Elle ouvre le collier, le place autour de son cou et le referme. Puis elle me tend le tournevis et la vis. Alors qu’elle rassemble ses cheveux pour que j’accède à l’arrière du collier, elle demande :

- Peux-tu le verrouiller s’il te plaît ?

Je prends le tournevis et la petite vis, je passe derrière mon ex-femme et je verrouille le collier d’esclave autour de son cou. J’ai l’impression de prononcer mes vœux de mariage une nouvelle fois. Une fois de plus je m’engage dans une relation avec mon ex-femme.

- Je crois que nous avons attiré l’attention. Me dit Gillian.

- Qui ? Demandé-je.

- La serveuse, je me demande si son collier noir est là seulement pour faire joili ou s’il aune signification ?

Je souris. Il est temps de voir si j’ai le pouvoir qu’elle m’a dit me donner.

- Il n’y a pas trop de monde pour le moment. Va l’inviter à te rejoindre dans les toilettes. Et ramène-moi vos deux culotte. Et assure-toi qu’elle apprécie l’expérience.

Gillian frissonne de plaisir et part comme une enfant de cinq ans vers le vendeur de glace. Elle chuchote à l’oreille de la fille et elle se dirige vers les toilettes.

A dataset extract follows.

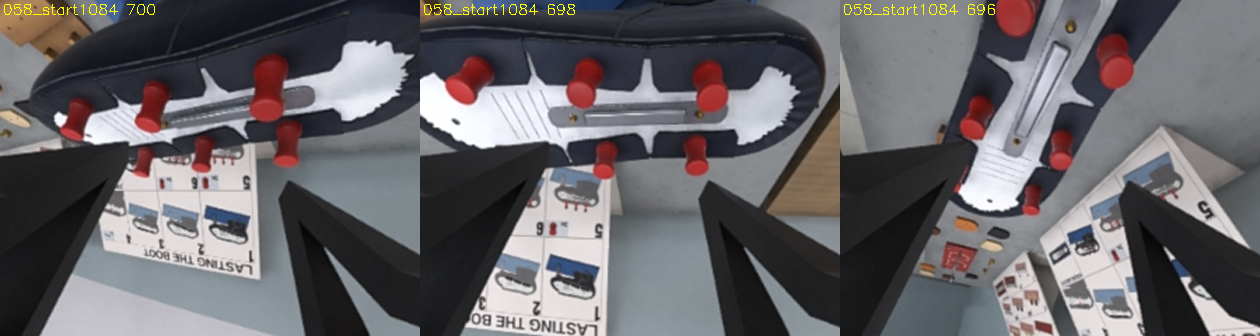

Elle passe ses mains sur mes épaules en y allant ; Une minute plus tard, la serveuse la suit. Elle se penche et m’embrasse sur la joue en passant.

Vingt minutes plus tard, la jeune fille ressort et m‘embrasse sur l’autre joue avant de reprendre son travail. Gillian revient elle aussi et me met deux strings trempés dans la main. Elle se penche vers mon oreille , m’embrasse sur la jour et murmure :

- Merci… Maître.

- Ok, allons-y ! Lui dis-je avant qu’elle s’asseye. 

Je me lève et je me dirige vers ma voiture. Une fois arrivée, je me tourne vers elle et lui dit :

- Je te retrouve chez Mary ce soir à 18h00. Ne sois pas en retard et habille-toi d’une belle robe d’été sans sous-vêtements.

Elle hoche la tête et va rejoindre sa voiture. Je monte dans la mienne et je retourne au travail. Pendant que je conduis, j’appelle la maison, enfin celle de Mary. J’ai l’impression d’entendre des jumelles quand on répond au téléphone, car Sharon et Mary me demandent à l’unisson :

- Les tests étaient-ils négatifs ?

Je confirme que c’est bien le cas et les deux femmes demandent une nouvelle fois à l’unisson :

- Est-ce que tu l’as fait ? 

- Si vous voulez parler du collier, alors oui je l’ai fait.

J’entends des couinements dans le téléphone. Elles semblent être contentes. Je me dis alors qu’elles avaient dû planifier ça à l’avance. Je me demande ce qui se serait passé si Gillian avait été infectée. Peut-être avaient d’autres plans ? Mais je suis heureux de ne pas le savoir.

- Je vais au bureau pour une réunion rapide, je serai à la maison vers 18h00. Gillian a reçu l’ordre d’y être. Assurez-vous qu’elle ne porte qu’une robe d’été si elle arrive avant moi. Je ne veux pas commencer cette nouvelle relation par une punition. Je sais que je devrais le faire si elle me désobéit ou ne suit pas correctement les ordres. 

- D’accord Monsieur ! On peut jouer avec elle ? Demandent encore les vois à l’unisson.

- Bien sûr ? Je dois y aller. Je vous aime, à plus tard !

- Je vous aime, Monsieur ! Disent encore les deux voix.

J’arrive à la maison vers 18h30. Je les avais appelées pour leur dire que j’aurais du retard à cause d’un gros client. Elles ont compris. En arrivant je suis accueilli par Sharon avec un long baiser affectueux qui me donne l’envie de l’attraper, de lui arracher ses vêtements et de la baiser dans l’entrée. Mais Sharon s’éloigne quand je commence à saisir le tissu de sa robe.

- S’est-elle présentée à l’heure et correctement habillée ? Demandé-je.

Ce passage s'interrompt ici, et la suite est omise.